Former Bush Press Secretary Dana Perino responded to Salazar’s decision with a “Well now”:
Well now. I remember what happened when we made our announcement…. Where is the outrage and the letters from Senator Boxer and Congressman Waxman decrying the Friday afternoon release, calling for investigations and alleging manipulation of the science and the law? Where are the press releases and lawsuits from the environmental groups? Where are the two people who dressed up as polar bears and crashed Sen. Kempthorne’s press conference? Where are the breathless and indignant above-the-fold, page one newspaper stories? And the cute photos of the polar bears standing on floating ice floes?
Perino spoke too soon, because much of that outrage has materialized, but she is right about one thing: it’s disconcerting to see the Administration in fleeting agreement with the likes of Sarah Palin (who tweeted her approval), the Editorial Bored at the Fairbanks Daily News-Miner (who called it sensible), or any of the oil junkies in the Bush Administration. But while the rule remains the same, it has a different context in 2009 than it had in 2008.
In 2008 it was part of a strategy of global warming denial, avoidance, and exacerbation.
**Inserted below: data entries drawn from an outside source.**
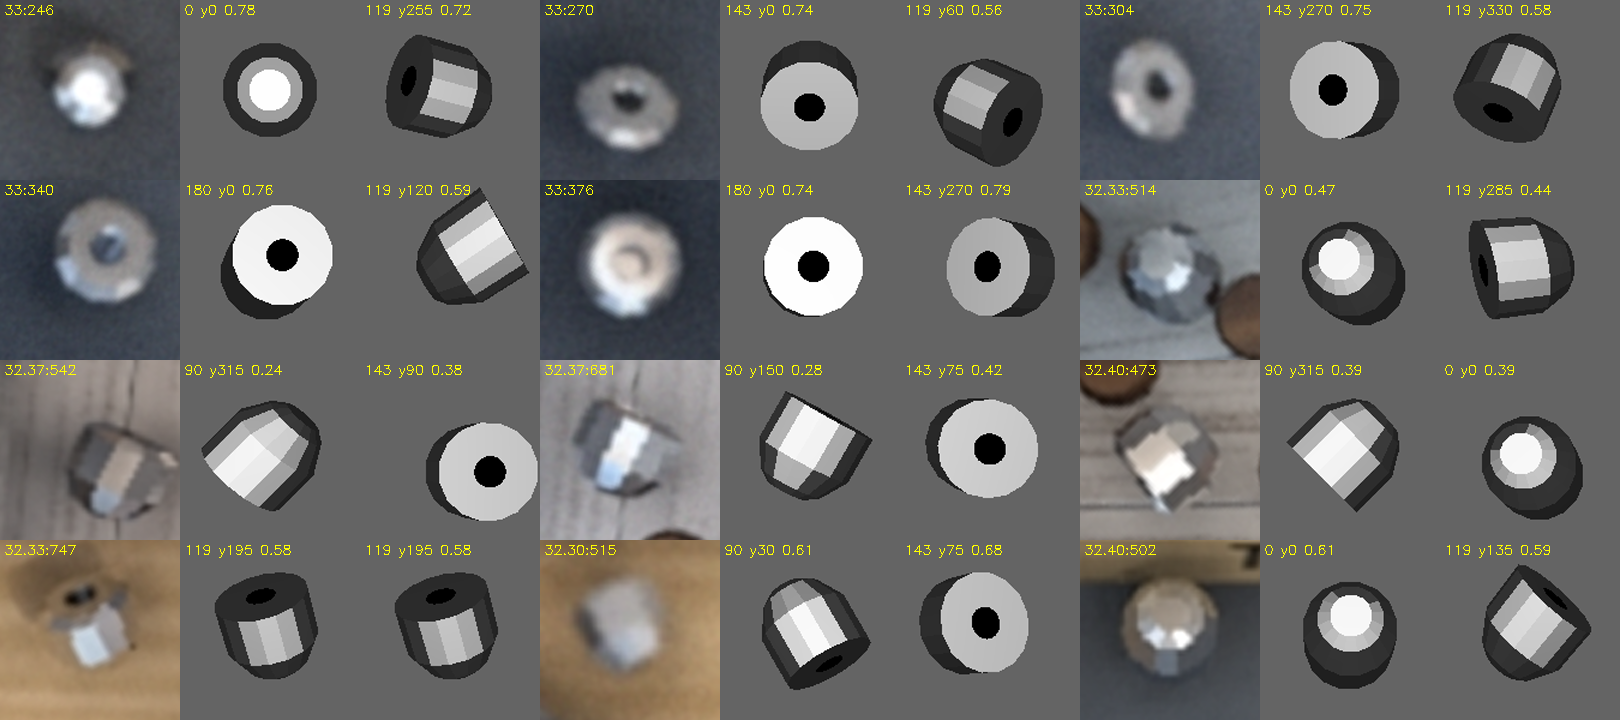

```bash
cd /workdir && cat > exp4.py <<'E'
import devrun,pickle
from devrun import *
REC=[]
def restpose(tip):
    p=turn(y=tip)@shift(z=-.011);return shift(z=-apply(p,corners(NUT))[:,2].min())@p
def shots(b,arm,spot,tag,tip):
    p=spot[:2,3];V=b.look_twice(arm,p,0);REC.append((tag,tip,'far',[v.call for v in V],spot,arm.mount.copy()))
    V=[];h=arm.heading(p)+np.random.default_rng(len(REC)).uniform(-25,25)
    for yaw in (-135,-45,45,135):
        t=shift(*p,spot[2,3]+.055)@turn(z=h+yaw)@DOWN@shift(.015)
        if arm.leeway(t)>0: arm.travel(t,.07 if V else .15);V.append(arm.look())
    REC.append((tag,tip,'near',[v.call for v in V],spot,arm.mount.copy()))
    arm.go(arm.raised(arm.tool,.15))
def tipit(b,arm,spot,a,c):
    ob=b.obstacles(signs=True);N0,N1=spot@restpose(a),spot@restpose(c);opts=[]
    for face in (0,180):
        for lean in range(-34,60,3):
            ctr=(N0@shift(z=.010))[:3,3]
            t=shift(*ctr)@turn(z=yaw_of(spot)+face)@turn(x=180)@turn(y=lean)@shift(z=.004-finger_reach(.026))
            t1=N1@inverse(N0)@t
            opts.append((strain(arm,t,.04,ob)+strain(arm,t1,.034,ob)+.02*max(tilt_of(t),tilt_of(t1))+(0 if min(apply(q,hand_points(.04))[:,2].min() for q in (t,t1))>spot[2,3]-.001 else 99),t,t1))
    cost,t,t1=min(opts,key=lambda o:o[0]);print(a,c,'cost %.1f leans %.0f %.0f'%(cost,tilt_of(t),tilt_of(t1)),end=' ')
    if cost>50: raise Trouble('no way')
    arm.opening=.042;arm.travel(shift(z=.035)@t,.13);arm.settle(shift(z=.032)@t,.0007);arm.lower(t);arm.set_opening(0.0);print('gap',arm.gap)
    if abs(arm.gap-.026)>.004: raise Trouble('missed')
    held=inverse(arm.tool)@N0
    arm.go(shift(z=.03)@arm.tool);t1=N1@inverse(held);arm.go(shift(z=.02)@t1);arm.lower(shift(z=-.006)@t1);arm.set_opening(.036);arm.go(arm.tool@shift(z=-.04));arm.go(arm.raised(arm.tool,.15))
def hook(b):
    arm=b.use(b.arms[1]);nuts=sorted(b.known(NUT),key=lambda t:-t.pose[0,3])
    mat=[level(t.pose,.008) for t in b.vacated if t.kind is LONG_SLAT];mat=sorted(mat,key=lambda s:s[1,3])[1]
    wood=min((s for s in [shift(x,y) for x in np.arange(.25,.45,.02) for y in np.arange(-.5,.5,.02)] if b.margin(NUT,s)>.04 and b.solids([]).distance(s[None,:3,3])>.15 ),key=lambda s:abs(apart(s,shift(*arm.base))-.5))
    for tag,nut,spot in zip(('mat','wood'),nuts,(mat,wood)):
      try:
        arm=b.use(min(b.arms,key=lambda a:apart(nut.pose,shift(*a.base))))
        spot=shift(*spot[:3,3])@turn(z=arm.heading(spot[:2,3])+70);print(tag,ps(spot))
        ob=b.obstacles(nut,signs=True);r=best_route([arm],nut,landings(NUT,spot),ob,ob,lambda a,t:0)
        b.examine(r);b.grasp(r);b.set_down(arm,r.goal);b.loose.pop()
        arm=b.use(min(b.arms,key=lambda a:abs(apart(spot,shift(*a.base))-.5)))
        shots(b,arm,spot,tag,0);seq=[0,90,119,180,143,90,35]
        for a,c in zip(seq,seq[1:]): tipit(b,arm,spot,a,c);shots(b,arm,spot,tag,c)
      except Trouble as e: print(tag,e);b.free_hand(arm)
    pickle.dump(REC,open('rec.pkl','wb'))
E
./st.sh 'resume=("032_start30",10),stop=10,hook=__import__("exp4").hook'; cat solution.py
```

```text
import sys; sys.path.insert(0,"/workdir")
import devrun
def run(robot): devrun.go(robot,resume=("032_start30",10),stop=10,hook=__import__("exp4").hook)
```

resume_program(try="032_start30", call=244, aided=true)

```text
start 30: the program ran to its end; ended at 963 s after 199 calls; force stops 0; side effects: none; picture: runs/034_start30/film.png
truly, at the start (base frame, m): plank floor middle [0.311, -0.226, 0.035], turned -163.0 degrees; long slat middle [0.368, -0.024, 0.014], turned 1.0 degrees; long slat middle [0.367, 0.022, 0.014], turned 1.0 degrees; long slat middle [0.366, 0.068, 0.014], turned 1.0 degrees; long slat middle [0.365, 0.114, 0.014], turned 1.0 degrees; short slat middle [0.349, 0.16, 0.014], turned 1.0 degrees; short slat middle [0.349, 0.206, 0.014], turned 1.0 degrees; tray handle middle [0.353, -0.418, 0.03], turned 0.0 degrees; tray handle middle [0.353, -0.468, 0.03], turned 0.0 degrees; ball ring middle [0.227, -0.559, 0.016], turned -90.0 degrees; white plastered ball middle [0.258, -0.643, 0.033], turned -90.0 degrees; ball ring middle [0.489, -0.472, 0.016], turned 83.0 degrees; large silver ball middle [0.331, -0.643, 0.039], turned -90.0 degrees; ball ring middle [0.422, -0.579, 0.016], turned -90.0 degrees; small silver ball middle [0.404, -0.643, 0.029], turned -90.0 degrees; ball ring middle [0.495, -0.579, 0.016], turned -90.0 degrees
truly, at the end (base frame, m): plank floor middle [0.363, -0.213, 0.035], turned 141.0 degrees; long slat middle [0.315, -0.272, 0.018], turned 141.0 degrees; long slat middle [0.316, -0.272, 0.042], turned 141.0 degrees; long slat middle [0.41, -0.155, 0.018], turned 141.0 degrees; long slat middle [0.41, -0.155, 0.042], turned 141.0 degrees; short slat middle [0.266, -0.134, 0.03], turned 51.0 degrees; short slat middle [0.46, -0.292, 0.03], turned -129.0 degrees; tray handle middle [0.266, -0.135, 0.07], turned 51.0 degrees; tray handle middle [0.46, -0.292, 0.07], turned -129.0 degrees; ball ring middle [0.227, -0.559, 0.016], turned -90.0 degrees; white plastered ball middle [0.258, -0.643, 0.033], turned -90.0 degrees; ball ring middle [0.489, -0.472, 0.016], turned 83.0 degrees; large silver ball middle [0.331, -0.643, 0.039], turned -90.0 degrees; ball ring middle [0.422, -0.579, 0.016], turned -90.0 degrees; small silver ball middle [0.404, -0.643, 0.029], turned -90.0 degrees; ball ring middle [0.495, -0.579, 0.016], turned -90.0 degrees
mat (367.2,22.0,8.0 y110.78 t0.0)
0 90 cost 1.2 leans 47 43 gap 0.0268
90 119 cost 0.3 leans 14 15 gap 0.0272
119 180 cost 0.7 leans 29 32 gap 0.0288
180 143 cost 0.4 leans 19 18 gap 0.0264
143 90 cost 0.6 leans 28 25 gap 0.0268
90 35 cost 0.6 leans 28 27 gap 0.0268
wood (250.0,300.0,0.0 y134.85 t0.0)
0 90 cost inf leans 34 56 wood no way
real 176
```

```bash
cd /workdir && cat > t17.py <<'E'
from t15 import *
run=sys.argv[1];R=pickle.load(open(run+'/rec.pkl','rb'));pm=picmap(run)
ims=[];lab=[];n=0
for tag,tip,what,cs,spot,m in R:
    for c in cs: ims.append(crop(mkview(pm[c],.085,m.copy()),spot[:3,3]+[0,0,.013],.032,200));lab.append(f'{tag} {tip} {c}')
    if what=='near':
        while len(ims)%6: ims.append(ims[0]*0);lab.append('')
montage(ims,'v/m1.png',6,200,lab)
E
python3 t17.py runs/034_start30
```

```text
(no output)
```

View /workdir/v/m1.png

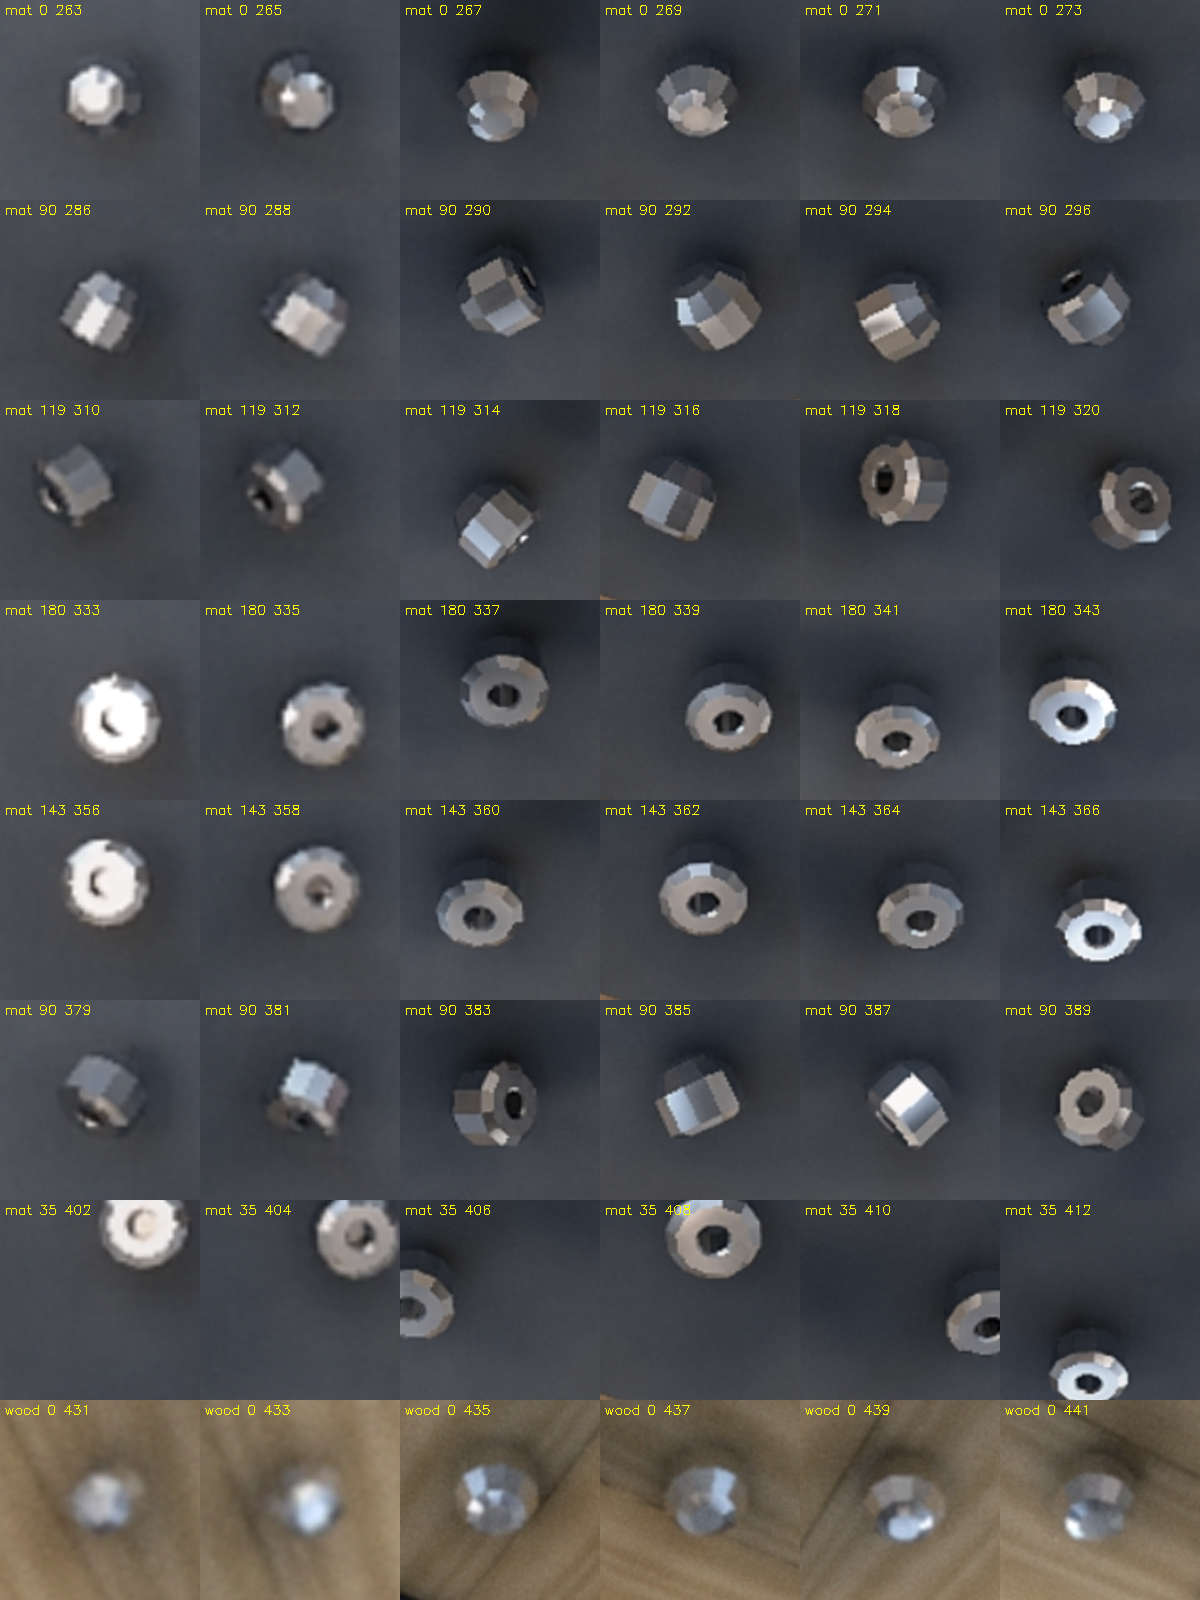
In 2009, it’s part of a strategy that has already done more to address climate change than has ever been done before, some of it in the stimulus bill, some of it in the budget, some of it in regulation: establishment of carbon dioxide as a pollutant, stricter fuel-efficiency standards for cars and ships, unprecedented funding for energy efficiency, alternative energy, high-speed rail, green buildings, hybrid cars….
When this Administration says it has a better approach to climate change, it might. If it finds lifting the rule unhelpful, maybe that’s because it is unhelpful. It can revisit the rule if polar bears take a sudden turn, or if the Administration becomes empowered by science or politics to prove the causal connection between the peril of individual polar bears and the emissions from individual projects from Kilauea to Tallahassee.
When Greenpeace urges people to “Call Sec. Salazar and tell him you are disappointed he has caved to industry pressure,” it doesn’t help polar bears. It just makes Dana Perino happy.
So cool your jets, polar bear fans. Put it on ice.